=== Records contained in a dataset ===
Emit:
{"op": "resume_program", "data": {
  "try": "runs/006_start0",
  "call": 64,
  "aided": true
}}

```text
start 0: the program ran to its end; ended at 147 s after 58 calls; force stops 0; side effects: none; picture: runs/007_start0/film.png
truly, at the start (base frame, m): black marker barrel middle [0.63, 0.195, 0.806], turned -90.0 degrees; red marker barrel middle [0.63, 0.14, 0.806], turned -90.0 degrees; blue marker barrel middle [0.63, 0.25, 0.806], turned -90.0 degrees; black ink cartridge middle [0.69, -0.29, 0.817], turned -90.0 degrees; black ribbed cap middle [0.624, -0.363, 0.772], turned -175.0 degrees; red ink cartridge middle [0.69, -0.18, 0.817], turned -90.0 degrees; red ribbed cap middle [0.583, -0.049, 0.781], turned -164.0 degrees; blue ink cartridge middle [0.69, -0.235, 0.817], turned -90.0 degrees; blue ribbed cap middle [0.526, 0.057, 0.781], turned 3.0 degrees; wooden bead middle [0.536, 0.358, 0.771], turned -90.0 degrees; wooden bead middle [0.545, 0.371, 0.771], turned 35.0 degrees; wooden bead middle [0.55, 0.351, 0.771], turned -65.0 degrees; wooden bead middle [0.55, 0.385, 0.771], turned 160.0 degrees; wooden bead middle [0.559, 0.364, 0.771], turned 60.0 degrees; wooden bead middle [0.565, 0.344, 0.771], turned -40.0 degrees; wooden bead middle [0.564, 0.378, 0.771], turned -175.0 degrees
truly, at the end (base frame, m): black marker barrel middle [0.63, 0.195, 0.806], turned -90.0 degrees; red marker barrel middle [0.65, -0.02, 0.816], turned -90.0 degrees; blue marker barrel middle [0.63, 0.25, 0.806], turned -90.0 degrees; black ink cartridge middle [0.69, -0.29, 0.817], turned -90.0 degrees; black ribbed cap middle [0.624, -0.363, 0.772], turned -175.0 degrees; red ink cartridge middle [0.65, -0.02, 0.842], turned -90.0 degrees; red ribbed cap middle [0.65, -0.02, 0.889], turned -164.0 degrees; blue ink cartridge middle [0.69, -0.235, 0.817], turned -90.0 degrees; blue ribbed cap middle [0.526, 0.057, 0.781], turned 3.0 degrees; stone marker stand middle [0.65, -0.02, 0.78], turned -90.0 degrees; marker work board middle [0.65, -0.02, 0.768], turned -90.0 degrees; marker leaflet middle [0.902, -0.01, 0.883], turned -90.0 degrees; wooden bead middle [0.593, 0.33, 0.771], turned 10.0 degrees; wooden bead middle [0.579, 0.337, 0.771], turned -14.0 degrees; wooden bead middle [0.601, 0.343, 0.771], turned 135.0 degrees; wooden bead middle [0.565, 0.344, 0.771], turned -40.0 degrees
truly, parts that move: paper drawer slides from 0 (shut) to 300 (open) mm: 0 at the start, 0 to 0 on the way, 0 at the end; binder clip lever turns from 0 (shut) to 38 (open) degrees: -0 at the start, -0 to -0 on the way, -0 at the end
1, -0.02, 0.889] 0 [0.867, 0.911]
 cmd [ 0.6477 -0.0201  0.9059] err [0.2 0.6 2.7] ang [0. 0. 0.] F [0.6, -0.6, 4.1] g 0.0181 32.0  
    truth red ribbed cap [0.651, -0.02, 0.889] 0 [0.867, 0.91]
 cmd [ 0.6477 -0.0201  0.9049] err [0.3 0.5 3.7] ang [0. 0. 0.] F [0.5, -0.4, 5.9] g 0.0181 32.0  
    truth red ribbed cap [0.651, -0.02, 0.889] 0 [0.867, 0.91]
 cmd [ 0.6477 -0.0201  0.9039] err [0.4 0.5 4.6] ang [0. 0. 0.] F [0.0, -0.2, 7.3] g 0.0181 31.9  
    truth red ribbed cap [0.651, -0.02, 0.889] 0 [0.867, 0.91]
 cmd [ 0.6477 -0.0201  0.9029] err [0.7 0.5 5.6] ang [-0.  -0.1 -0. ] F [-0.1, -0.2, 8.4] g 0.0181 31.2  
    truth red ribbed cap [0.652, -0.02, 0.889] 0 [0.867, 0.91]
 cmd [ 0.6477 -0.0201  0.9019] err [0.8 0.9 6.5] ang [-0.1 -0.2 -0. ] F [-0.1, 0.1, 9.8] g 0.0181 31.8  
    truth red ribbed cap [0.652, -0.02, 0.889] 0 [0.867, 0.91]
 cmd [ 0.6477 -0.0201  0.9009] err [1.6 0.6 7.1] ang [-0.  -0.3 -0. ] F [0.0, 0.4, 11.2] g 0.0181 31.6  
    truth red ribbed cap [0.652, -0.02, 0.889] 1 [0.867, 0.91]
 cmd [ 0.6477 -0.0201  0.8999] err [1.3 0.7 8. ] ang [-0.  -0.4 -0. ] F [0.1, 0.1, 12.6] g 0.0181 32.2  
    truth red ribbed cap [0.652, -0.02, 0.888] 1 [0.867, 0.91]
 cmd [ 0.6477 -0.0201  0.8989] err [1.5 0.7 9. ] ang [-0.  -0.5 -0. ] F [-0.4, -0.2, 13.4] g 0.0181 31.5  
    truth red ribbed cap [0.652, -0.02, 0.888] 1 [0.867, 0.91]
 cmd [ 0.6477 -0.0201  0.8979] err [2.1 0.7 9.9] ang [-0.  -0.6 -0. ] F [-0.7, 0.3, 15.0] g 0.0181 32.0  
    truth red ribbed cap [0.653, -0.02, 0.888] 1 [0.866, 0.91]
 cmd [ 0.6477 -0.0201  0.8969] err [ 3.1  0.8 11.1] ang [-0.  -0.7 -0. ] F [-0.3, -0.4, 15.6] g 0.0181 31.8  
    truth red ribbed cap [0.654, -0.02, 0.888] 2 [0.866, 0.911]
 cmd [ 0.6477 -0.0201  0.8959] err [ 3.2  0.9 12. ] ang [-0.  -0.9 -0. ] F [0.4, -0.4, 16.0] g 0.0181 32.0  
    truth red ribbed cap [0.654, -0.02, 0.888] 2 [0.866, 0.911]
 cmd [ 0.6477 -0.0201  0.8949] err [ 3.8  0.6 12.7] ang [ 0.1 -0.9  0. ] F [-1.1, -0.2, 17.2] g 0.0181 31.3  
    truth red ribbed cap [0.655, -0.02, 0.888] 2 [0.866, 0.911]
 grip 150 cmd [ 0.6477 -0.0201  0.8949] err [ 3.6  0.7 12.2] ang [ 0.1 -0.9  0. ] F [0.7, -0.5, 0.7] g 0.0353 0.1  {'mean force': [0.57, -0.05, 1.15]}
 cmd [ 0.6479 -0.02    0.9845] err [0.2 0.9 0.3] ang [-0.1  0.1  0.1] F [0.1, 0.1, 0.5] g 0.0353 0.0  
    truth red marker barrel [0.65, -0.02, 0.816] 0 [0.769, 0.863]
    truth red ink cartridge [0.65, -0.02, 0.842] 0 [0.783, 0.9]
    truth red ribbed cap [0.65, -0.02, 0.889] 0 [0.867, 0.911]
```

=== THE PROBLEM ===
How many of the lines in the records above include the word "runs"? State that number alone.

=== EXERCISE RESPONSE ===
2